Diana Lopez, a Mexican American teen in San Antonio (TX). She has seen military planes flying over her city all her life and dreams of becoming an Air Force pilot. She learns that a creek flowing from a nearby base is highly polluted and that many of her neighbors have cancer. She begins to question whether the military is the best job option for her…

Zaida Torres, a seamstress in Vieques (Puerto Rico). She has lost several family members to cancer. The US Navy used part of the island as a bombing range for 60 years, and left it reduced to rubble and strewn with bomb fragments and unexploded weapons. Popular protest finally closed the bombing range. Now the challenge is to clean up the debris and contamination and to support the local community, including those with cancer.
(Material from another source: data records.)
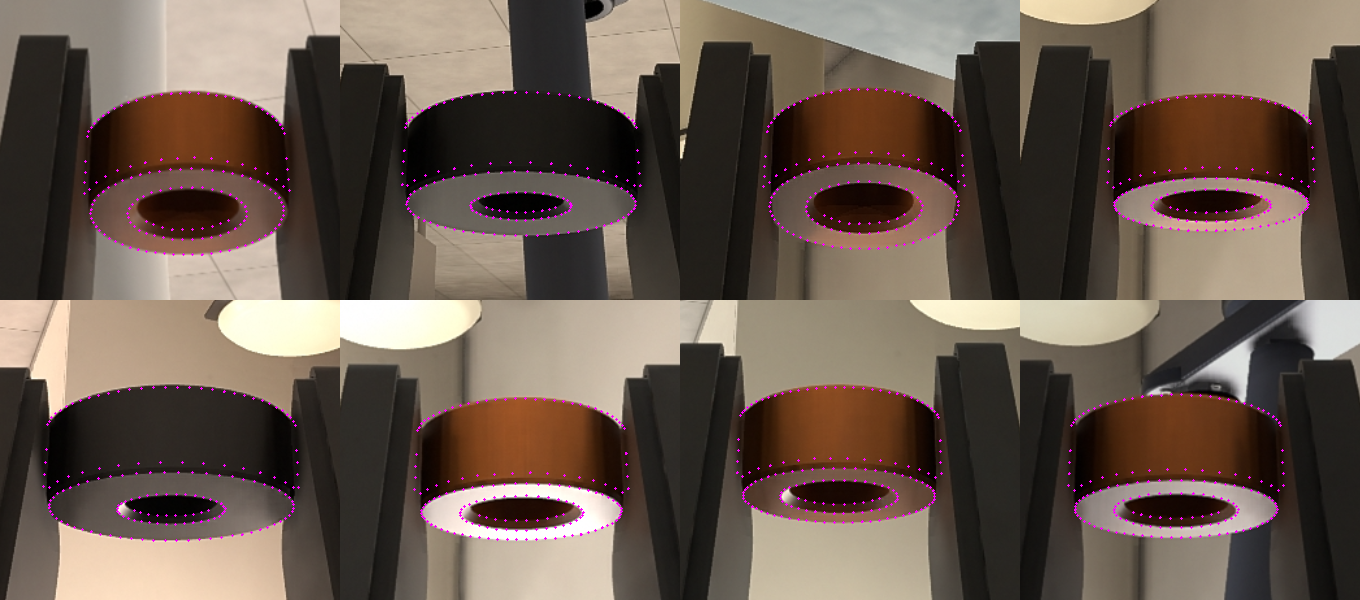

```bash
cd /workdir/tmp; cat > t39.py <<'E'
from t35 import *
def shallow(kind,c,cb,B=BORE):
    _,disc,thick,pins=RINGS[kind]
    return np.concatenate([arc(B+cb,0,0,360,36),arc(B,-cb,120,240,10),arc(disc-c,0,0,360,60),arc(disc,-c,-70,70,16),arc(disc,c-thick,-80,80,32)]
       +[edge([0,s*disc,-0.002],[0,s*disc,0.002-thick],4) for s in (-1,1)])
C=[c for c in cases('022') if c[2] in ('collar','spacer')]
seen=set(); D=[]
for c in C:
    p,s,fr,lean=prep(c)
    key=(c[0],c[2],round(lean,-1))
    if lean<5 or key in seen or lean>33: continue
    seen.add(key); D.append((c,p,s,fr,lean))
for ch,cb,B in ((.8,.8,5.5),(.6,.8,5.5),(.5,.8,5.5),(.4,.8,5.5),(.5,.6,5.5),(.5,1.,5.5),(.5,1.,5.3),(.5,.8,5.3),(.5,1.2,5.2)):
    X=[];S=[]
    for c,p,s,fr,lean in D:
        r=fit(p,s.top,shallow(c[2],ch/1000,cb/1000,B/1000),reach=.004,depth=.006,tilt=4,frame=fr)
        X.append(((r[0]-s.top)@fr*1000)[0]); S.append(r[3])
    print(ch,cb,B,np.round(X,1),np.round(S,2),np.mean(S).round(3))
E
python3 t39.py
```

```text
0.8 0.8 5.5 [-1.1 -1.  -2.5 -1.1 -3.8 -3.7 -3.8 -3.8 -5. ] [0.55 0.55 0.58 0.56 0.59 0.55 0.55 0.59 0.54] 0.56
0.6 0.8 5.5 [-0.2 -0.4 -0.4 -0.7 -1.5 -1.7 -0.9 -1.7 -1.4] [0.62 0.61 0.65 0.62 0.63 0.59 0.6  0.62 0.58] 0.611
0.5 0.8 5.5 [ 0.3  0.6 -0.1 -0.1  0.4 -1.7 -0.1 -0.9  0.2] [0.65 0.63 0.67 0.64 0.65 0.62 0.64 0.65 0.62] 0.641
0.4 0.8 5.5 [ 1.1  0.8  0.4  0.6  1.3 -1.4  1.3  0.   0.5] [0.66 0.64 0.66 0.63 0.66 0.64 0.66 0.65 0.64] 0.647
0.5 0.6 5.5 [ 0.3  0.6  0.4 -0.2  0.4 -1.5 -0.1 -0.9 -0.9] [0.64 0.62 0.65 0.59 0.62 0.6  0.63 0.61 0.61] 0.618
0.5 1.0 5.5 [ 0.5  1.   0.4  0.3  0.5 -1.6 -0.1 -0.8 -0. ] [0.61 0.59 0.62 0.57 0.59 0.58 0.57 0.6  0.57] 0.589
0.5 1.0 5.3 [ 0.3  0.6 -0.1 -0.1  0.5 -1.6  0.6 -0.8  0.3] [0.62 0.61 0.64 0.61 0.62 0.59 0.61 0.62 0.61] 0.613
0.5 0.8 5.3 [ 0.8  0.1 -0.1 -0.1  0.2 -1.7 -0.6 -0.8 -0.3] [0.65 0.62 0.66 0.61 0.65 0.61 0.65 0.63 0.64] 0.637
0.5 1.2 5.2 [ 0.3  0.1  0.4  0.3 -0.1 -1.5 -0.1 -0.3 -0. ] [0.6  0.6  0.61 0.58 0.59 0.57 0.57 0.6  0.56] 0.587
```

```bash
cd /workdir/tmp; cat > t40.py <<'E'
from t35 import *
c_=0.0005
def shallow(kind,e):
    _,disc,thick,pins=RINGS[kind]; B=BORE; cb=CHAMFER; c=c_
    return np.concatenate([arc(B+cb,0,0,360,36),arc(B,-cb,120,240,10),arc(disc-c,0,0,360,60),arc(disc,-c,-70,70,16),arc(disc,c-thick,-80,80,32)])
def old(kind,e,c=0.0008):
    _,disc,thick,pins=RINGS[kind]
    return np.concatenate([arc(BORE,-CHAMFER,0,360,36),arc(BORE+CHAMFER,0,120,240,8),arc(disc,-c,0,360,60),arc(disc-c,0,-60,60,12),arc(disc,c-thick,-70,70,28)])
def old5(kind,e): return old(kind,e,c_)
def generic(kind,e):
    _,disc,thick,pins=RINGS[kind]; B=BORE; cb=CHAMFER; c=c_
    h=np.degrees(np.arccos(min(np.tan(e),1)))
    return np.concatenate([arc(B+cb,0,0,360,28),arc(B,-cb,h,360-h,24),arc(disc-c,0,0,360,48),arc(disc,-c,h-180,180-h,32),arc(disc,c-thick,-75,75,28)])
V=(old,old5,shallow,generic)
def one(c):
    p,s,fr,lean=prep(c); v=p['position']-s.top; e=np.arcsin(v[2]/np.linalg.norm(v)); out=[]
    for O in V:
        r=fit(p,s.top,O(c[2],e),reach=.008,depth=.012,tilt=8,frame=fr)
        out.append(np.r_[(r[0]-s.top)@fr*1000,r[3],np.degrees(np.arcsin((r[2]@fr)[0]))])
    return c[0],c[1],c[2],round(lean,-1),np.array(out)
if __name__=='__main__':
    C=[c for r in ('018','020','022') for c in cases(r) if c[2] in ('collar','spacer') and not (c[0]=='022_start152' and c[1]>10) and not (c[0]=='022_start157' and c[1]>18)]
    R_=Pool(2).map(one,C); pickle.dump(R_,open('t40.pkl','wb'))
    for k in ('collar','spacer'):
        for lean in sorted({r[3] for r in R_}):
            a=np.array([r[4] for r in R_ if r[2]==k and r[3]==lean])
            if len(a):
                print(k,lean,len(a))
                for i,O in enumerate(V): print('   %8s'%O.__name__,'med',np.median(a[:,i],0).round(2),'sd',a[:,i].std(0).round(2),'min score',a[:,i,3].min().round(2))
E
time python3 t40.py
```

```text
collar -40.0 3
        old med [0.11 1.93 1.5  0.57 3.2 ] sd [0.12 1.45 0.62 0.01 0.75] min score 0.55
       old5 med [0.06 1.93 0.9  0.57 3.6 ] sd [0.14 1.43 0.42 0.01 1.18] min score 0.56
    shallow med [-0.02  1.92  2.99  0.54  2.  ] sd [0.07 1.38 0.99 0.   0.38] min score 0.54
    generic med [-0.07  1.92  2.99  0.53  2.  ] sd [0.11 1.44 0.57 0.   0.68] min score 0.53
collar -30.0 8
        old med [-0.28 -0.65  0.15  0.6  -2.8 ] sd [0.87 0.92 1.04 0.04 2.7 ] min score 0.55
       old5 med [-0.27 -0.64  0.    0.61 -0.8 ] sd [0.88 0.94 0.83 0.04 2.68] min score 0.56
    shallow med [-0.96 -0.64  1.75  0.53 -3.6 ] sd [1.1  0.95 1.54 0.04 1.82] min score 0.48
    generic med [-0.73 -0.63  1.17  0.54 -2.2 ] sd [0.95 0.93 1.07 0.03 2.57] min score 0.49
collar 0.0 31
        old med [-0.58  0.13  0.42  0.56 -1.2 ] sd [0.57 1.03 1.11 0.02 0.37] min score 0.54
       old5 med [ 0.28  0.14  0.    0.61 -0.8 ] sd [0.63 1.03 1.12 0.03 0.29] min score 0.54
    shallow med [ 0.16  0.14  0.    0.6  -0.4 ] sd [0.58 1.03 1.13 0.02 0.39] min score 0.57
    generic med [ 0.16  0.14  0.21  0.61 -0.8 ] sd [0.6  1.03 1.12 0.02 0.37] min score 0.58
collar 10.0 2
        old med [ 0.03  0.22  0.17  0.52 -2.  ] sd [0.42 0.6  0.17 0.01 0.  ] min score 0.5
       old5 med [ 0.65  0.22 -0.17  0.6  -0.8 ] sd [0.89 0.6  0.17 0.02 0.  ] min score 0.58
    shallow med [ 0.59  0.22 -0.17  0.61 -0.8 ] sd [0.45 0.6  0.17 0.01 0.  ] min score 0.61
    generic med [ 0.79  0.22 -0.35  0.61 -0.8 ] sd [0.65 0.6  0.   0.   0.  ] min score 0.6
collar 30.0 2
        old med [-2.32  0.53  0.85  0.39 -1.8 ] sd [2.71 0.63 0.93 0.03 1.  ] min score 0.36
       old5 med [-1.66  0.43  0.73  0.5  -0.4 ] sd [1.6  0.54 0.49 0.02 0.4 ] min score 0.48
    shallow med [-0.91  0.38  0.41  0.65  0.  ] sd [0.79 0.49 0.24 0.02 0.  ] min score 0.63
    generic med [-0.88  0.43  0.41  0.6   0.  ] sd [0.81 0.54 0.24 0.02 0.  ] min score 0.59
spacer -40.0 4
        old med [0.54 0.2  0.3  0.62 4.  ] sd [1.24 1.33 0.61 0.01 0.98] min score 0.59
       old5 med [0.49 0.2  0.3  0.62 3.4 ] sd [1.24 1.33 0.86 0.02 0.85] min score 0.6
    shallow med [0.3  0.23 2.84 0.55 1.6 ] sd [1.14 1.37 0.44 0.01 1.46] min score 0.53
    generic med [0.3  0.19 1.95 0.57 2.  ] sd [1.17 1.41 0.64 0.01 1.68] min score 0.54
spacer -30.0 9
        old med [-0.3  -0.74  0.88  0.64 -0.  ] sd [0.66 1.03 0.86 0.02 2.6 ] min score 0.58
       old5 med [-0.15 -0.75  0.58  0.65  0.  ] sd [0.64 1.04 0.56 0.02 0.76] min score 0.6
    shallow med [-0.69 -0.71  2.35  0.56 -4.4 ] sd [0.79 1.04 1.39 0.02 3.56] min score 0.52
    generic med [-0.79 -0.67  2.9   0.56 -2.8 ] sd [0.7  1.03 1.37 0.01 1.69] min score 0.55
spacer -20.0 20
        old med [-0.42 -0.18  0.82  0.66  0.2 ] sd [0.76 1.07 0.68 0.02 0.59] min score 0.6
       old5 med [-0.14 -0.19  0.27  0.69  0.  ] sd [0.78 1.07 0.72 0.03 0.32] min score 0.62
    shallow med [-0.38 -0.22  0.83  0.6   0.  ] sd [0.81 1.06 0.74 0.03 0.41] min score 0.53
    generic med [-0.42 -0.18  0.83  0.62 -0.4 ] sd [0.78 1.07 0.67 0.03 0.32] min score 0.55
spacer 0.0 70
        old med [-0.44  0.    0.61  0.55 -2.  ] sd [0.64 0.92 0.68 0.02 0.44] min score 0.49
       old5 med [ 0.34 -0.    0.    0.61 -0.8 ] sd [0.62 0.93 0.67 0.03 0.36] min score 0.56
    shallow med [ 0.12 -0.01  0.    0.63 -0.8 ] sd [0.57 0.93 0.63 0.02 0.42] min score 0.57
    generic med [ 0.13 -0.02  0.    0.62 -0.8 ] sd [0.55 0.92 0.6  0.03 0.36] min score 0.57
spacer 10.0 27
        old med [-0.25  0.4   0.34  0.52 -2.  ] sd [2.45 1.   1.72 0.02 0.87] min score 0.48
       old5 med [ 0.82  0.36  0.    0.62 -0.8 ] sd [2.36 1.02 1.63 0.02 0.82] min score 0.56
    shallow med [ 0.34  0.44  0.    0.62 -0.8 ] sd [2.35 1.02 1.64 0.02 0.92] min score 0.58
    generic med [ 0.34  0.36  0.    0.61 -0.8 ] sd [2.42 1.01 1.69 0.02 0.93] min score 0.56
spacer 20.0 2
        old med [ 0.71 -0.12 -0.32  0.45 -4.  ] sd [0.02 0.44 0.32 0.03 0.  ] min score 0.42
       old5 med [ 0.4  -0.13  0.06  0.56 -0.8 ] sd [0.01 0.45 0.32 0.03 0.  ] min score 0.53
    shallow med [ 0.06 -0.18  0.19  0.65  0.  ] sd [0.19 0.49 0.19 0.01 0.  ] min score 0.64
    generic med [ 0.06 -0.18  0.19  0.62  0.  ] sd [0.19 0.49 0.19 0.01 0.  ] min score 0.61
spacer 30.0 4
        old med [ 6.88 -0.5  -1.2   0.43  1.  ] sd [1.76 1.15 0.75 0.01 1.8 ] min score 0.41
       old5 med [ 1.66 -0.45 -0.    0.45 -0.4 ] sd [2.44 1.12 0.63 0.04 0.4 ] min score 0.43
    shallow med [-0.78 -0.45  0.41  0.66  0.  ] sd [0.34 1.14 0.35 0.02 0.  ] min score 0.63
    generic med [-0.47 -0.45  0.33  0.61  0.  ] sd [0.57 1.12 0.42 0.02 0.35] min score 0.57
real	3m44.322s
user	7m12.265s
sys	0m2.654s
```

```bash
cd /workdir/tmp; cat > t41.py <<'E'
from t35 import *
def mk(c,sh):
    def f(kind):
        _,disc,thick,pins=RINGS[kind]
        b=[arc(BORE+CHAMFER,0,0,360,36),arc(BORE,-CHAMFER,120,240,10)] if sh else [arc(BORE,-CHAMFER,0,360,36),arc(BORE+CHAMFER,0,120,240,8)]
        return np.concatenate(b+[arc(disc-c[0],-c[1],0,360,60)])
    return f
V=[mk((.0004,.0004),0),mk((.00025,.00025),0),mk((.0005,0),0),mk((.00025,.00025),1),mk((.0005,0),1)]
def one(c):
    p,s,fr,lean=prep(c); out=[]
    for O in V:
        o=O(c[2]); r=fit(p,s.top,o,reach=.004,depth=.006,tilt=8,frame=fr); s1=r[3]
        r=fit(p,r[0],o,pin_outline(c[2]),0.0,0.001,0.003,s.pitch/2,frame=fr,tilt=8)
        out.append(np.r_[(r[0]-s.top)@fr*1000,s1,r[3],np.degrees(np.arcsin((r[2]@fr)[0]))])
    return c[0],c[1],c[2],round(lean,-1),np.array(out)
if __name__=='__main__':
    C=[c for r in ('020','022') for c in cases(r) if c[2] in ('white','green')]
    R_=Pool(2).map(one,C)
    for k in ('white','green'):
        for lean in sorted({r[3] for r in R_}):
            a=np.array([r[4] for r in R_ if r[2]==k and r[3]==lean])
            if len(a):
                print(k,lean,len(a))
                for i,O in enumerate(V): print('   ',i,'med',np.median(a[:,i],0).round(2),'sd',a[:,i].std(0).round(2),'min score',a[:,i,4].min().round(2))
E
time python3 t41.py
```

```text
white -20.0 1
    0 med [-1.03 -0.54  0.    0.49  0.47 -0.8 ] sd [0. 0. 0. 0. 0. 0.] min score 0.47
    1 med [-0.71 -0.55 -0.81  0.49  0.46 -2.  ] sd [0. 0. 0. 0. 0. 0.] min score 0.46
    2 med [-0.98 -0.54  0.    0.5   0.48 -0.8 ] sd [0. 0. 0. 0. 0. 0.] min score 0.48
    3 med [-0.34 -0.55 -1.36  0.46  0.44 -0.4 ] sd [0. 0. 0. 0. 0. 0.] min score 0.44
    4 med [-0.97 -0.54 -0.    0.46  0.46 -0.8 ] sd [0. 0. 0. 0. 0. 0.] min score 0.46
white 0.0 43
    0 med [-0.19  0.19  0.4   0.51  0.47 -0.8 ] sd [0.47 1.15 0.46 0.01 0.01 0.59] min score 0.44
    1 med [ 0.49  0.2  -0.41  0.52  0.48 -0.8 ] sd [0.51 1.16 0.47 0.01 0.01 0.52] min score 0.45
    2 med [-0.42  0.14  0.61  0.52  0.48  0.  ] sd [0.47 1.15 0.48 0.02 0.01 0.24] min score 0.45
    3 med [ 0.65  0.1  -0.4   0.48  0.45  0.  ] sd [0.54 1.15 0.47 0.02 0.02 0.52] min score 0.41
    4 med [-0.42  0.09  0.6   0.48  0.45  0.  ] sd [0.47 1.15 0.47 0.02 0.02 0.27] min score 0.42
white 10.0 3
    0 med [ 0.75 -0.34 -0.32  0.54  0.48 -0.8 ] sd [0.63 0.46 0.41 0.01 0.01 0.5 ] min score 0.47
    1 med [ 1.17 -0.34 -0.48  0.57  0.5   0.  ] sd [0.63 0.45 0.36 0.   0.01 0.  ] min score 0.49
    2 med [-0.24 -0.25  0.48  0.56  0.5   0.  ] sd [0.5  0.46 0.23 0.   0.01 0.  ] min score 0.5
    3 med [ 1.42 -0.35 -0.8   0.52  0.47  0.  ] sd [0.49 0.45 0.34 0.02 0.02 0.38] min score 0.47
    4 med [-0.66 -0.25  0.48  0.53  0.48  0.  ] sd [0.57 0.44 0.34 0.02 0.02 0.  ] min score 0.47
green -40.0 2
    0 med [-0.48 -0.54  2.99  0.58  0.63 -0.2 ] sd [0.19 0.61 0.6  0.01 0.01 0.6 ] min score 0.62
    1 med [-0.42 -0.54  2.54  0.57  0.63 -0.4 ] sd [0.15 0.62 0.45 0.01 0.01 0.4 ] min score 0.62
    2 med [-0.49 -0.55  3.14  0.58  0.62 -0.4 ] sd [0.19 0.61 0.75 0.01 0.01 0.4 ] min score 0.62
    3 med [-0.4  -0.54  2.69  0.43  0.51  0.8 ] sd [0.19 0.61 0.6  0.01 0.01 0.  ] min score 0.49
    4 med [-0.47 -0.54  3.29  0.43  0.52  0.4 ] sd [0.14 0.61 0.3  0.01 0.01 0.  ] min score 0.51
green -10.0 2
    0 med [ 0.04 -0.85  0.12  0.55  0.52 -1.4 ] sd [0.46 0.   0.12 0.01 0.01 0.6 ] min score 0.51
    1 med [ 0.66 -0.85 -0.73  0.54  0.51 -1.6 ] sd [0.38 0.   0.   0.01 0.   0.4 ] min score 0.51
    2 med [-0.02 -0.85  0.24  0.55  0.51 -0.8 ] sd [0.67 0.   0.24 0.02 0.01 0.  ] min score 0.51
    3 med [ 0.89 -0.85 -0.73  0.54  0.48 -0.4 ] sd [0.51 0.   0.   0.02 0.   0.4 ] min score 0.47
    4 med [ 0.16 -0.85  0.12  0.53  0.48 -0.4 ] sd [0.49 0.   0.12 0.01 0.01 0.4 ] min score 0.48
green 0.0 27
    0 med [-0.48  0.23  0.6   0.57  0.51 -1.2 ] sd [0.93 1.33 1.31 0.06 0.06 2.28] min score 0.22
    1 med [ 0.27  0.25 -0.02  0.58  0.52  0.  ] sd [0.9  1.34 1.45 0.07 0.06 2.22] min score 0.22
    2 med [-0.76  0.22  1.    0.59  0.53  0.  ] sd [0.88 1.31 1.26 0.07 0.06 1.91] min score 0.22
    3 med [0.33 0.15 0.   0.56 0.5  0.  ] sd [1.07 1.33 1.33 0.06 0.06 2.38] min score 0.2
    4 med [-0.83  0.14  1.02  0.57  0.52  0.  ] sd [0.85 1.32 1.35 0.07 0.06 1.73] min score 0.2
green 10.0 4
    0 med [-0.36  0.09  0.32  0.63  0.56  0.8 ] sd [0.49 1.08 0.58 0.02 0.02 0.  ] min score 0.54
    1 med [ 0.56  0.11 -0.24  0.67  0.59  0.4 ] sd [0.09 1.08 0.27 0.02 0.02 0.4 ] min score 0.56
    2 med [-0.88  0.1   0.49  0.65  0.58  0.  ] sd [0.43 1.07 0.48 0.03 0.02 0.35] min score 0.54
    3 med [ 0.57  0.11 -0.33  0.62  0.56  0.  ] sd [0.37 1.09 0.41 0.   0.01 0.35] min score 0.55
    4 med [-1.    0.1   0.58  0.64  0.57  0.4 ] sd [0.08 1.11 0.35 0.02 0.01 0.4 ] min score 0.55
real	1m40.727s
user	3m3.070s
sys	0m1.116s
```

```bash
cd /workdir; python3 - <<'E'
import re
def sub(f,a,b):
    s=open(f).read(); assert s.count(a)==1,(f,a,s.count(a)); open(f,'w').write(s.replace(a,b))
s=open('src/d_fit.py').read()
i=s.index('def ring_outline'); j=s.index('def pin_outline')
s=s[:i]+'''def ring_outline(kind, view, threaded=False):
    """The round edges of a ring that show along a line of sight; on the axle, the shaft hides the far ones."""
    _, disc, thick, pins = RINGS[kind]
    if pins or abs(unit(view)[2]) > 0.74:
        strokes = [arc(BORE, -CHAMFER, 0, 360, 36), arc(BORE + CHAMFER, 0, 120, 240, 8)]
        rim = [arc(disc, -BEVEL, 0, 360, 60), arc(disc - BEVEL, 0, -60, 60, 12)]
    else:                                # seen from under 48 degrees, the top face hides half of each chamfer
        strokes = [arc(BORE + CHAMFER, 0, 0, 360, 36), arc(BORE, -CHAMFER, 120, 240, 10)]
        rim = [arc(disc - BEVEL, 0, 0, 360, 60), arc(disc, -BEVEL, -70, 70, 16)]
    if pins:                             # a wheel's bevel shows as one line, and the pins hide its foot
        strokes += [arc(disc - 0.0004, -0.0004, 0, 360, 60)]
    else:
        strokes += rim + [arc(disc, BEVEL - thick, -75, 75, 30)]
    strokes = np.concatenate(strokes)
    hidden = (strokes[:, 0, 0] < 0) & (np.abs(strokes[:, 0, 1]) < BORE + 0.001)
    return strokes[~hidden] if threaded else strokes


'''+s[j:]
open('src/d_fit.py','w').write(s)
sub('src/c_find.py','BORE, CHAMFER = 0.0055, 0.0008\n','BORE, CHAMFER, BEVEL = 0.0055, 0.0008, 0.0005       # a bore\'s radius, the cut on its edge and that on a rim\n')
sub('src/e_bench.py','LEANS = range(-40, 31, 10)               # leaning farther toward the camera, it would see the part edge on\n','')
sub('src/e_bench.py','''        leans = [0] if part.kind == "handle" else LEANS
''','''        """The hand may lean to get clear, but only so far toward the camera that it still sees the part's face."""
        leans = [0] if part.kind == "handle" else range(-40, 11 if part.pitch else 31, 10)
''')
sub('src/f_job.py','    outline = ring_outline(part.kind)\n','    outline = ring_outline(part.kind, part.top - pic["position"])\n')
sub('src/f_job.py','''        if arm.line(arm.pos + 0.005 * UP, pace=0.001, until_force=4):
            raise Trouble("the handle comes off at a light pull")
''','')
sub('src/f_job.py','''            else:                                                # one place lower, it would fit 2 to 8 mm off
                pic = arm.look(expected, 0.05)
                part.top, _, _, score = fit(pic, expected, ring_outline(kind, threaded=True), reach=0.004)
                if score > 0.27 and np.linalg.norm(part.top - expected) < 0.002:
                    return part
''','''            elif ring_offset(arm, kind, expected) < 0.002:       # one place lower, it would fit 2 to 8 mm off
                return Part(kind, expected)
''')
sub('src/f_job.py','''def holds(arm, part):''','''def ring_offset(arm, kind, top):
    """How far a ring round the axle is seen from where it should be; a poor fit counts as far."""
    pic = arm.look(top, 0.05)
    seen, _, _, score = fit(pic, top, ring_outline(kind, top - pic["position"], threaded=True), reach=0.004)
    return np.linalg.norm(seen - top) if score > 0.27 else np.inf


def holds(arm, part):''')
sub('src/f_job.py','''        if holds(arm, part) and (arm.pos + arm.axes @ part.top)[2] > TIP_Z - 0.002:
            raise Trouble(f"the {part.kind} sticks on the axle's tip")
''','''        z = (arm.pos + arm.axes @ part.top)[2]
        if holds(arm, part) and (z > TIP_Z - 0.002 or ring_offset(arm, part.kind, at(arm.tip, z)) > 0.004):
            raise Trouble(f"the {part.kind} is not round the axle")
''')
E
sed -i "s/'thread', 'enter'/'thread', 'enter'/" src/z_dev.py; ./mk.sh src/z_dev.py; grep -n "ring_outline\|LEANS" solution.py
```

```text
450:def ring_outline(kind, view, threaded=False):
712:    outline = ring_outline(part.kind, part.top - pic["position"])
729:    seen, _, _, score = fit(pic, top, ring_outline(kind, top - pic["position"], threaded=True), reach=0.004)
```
Alma Bulawan, a Filipina in her early 50s, leads an organization that creates alternatives for women working in prostitution near the former US Subic Bay Naval Station. In part, her strong leadership comes from the fact that this was her life too…

Yumi Tomita (Pseudonym,) an Okinawan woman in her late 30s. She was raped by US soldiers when she was in high school. It has taken her many years to cope with the shame and trauma of this assault. She finally began to speak of her ordeal in 1995, when a 12-year-old girl was raped also…

Sumi Park, a young Korean social worker. She studied theology in college, then joined the staff of a small organization that provides services to women who work in bars around US bases. As her commitment grows, she sees what it means to put her beliefs at the center of her life…

Lisa Natividad, a professor at the University of Guam, joins other Chamorro community leaders in responding to the news that the military will base 8,000 more Marines (plus support staff and families) on her small Pacific island home...

Terri Keko’olani Raymond, a Hawai’ian activist. Her grandfather was a fire fighter on duty when Japanese planes attacked the US fleet in Pearl Harbor in 1941. This wide harbor, now severely contaminated by the Navy, was once the site of bountiful fishponds that sustained Hawai’ian communities for generations. She works to expose the many impacts of the military in Hawai’i—a side of the islands that visitors rarely see...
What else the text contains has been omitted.